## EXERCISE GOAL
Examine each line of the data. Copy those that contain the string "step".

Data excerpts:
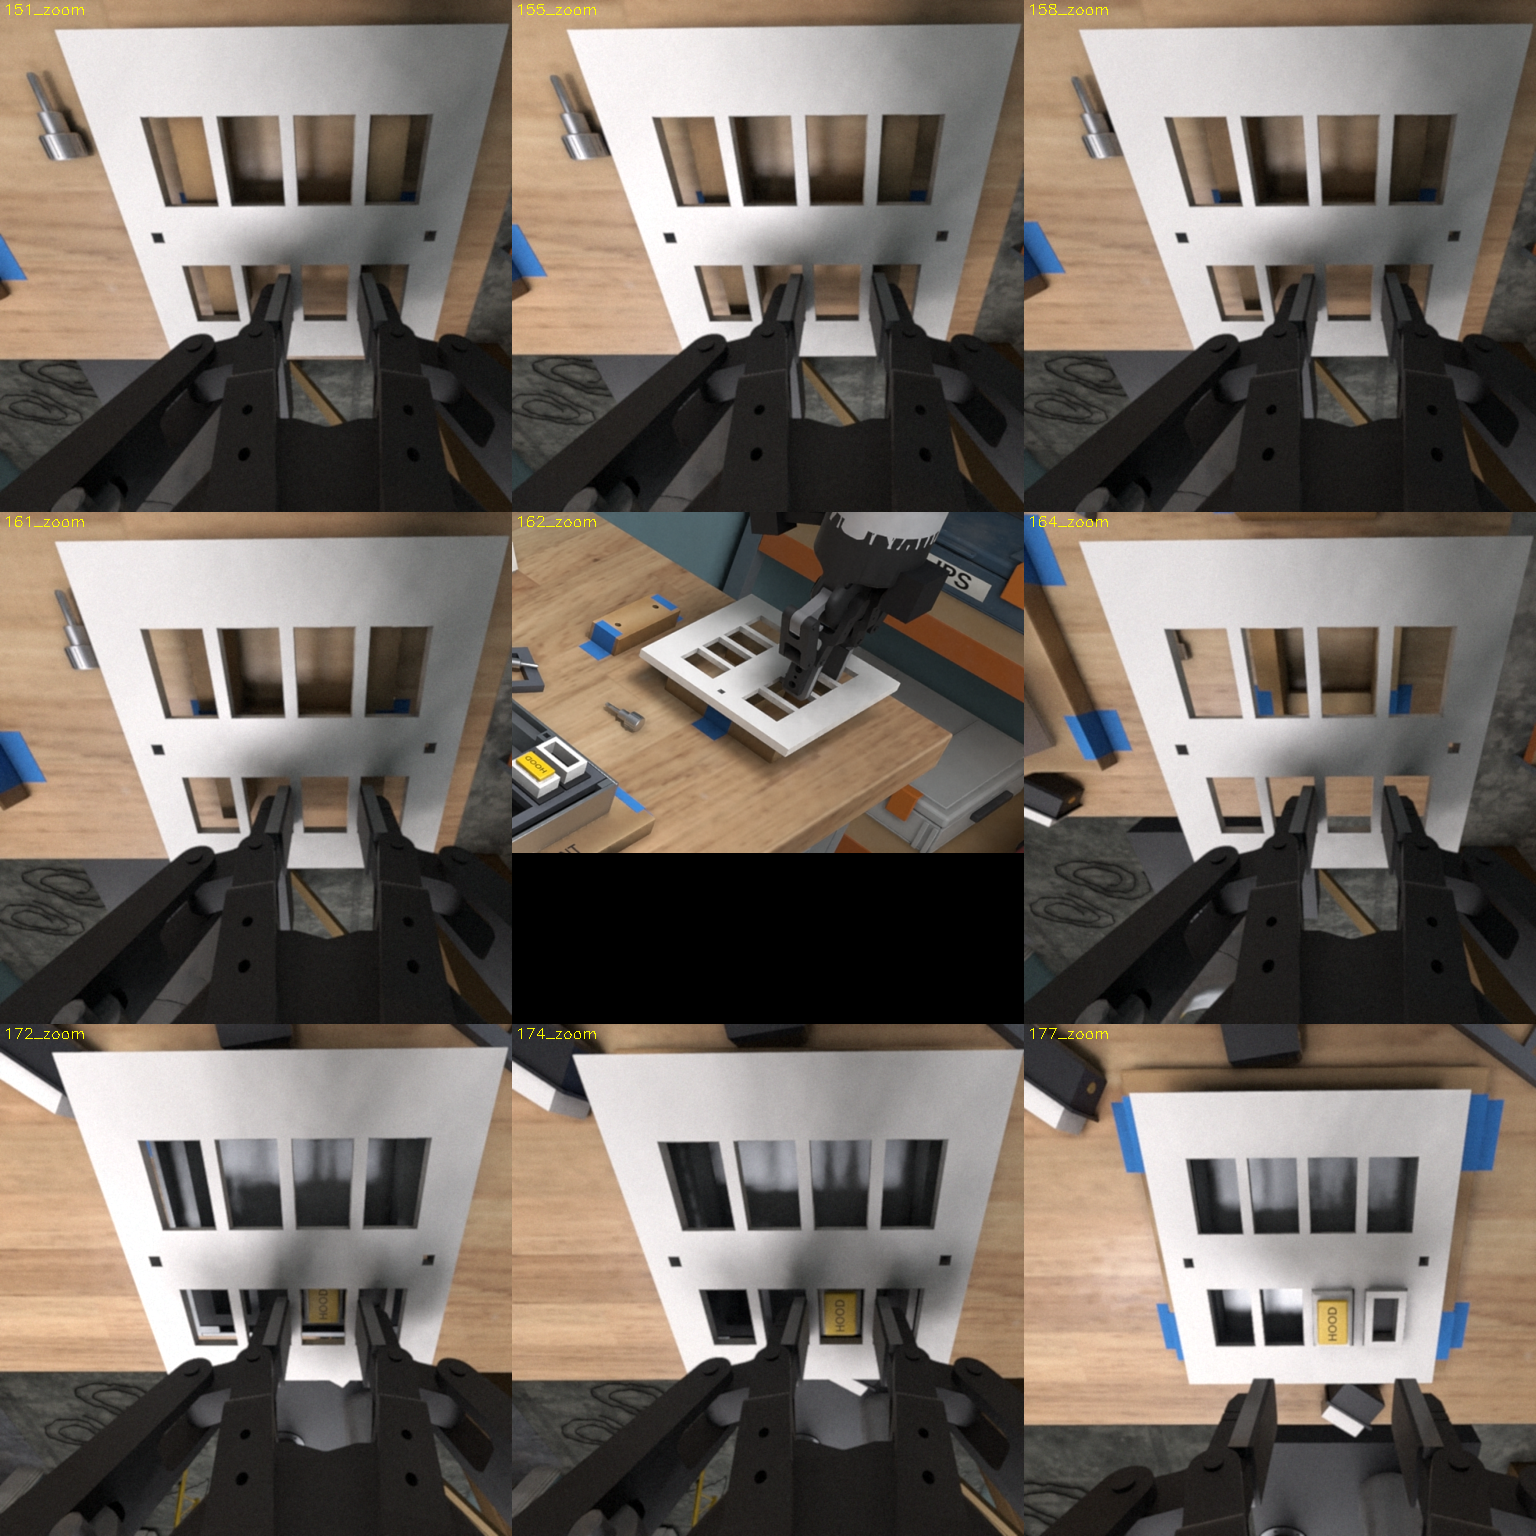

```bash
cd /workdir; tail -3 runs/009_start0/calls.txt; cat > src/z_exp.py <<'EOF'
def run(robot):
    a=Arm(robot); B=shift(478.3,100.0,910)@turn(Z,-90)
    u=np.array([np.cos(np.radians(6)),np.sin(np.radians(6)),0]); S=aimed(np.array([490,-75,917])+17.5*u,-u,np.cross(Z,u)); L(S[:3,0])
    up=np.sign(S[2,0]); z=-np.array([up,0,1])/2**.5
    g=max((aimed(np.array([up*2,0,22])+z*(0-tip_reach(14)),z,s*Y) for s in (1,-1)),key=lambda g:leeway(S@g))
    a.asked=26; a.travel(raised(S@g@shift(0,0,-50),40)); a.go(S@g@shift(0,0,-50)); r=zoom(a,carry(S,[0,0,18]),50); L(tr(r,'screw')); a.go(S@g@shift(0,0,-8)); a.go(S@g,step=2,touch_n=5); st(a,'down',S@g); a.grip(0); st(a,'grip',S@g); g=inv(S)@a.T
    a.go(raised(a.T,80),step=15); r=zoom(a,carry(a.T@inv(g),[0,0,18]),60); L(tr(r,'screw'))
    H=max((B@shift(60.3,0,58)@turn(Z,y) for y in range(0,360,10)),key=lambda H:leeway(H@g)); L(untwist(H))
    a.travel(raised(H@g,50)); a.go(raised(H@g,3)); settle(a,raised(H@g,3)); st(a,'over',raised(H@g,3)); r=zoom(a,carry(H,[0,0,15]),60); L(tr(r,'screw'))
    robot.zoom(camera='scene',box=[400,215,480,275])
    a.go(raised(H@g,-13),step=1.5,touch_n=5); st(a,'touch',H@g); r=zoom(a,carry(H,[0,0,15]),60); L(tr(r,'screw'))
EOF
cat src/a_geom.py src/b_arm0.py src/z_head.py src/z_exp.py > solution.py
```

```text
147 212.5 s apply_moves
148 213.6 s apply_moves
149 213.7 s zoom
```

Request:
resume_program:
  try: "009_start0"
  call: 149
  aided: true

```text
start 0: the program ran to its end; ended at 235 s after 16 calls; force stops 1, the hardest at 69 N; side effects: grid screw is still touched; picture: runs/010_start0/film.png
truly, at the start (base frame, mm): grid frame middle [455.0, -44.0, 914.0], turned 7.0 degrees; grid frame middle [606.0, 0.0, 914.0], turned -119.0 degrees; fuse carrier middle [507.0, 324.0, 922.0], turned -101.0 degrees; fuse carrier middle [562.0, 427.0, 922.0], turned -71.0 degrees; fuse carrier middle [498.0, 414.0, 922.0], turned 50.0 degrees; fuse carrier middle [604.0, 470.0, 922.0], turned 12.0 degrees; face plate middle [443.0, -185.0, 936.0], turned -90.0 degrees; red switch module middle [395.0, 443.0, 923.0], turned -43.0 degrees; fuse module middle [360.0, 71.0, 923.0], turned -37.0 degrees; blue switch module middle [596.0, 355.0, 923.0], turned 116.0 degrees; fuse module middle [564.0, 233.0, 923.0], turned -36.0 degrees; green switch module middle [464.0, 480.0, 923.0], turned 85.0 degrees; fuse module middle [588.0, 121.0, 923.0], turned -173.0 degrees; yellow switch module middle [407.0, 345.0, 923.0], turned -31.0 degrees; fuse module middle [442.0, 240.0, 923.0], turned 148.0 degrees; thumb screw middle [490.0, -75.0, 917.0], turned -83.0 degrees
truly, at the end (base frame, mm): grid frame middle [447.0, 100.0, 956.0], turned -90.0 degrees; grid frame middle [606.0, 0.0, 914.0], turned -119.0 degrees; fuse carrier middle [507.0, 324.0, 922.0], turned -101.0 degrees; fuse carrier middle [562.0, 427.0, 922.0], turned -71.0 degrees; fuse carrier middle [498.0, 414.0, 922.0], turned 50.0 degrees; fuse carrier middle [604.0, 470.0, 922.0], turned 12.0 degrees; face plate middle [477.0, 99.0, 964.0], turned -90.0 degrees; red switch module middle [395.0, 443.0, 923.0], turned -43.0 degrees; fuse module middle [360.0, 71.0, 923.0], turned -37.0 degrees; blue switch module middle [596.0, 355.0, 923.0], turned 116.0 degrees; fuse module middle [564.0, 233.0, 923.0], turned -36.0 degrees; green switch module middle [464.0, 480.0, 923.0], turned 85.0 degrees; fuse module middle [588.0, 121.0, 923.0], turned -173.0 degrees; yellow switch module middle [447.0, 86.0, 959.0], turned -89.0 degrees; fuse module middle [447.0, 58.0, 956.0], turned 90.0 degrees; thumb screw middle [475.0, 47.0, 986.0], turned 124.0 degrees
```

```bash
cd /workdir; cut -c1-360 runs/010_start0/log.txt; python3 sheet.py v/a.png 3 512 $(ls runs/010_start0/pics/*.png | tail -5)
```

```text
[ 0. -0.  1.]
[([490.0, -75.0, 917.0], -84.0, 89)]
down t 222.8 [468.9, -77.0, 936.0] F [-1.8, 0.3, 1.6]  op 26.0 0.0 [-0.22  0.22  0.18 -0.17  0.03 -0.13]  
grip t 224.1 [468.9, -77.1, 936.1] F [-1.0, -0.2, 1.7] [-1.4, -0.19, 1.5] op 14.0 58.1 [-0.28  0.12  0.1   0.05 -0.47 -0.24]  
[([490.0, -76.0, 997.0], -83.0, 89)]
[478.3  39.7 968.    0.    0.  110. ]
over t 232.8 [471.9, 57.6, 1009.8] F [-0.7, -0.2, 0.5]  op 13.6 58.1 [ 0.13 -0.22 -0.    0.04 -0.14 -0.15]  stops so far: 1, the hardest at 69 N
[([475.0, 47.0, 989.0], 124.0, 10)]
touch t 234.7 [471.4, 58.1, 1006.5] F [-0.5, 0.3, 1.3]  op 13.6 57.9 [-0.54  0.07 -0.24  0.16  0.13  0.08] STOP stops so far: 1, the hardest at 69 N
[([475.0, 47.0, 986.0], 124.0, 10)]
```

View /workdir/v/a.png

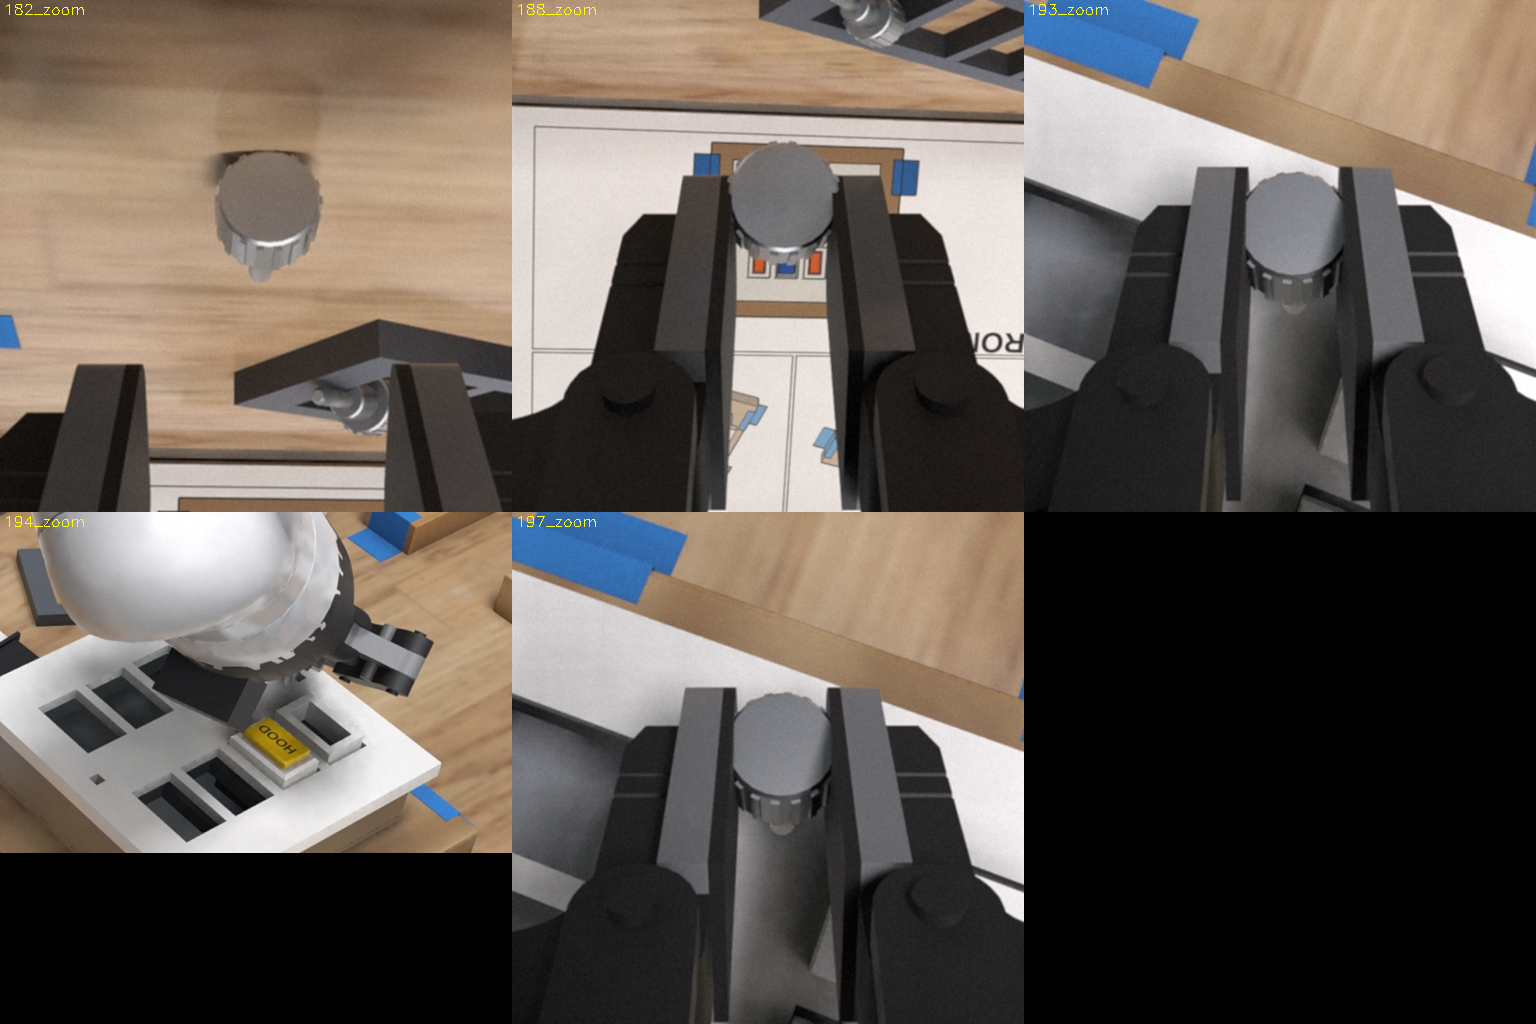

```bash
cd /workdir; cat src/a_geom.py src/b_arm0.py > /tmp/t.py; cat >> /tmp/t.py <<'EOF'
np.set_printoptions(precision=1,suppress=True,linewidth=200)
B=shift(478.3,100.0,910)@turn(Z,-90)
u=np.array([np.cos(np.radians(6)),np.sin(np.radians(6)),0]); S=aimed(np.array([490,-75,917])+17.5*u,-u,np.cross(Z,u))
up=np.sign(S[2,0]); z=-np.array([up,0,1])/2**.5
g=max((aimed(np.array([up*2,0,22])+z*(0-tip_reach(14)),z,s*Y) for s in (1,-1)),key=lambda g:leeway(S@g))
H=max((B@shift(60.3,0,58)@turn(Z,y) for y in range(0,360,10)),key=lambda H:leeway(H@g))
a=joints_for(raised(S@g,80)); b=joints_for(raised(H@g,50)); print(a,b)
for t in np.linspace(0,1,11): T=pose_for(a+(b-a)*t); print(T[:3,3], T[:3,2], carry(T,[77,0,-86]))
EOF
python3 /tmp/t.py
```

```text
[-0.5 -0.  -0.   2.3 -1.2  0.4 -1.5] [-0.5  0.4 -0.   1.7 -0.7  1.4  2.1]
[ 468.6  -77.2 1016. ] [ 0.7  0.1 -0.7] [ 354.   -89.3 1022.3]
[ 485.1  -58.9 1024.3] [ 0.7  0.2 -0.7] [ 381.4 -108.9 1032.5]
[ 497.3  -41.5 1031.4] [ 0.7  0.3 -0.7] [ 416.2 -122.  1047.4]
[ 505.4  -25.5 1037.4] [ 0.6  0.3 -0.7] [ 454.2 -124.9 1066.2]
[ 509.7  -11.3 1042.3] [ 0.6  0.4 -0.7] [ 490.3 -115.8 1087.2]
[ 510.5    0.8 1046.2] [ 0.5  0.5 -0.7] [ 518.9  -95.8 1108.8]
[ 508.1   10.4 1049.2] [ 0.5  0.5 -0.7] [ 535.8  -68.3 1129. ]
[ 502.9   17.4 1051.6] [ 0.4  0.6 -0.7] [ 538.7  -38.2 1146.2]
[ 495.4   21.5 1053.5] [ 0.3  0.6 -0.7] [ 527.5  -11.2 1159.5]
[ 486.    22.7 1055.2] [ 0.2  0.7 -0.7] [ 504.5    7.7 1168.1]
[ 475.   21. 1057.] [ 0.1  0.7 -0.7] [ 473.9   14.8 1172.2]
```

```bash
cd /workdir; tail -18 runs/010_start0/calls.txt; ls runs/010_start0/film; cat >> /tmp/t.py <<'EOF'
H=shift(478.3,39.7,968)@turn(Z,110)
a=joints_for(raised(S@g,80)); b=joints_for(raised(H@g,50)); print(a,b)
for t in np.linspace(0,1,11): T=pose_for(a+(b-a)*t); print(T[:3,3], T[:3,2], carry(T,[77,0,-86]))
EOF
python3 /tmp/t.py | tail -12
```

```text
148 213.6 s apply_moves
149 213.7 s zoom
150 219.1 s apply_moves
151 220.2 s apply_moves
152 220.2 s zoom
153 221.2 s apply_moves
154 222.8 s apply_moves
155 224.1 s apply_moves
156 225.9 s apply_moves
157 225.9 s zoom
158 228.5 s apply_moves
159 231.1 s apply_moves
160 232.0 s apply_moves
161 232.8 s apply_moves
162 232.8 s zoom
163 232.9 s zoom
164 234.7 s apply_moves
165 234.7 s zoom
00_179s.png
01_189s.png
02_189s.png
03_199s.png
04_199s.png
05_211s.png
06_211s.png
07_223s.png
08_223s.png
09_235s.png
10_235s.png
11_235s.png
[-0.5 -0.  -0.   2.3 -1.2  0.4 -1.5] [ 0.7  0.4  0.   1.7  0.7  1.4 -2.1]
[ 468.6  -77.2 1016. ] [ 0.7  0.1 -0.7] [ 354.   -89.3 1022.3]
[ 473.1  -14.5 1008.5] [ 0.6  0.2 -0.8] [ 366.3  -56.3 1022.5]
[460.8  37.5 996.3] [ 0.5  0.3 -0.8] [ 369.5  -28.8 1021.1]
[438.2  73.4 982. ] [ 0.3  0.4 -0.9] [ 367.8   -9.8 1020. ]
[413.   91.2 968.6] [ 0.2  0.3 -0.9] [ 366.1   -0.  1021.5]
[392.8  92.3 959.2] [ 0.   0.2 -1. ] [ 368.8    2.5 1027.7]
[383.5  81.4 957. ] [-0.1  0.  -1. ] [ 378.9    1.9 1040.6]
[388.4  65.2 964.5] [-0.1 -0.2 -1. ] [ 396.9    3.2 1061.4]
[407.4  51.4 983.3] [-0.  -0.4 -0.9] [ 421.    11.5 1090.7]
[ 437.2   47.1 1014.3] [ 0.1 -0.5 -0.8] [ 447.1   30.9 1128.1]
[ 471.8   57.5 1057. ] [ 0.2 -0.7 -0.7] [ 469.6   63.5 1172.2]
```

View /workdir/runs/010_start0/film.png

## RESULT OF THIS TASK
    a.asked=26; a.travel(raised(S@g@shift(0,0,-50),40)); a.go(S@g@shift(0,0,-50)); r=zoom(a,carry(S,[0,0,18]),50); L(tr(r,'screw')); a.go(S@g@shift(0,0,-8)); a.go(S@g,step=2,touch_n=5); st(a,'down',S@g); a.grip(0); st(a,'grip',S@g); g=inv(S)@a.T
    a.go(raised(a.T,80),step=15); r=zoom(a,carry(a.T@inv(g),[0,0,18]),60); L(tr(r,'screw'))
    a.go(raised(H@g,-13),step=1.5,touch_n=5); st(a,'touch',H@g); r=zoom(a,carry(H,[0,0,15]),60); L(tr(r,'screw'))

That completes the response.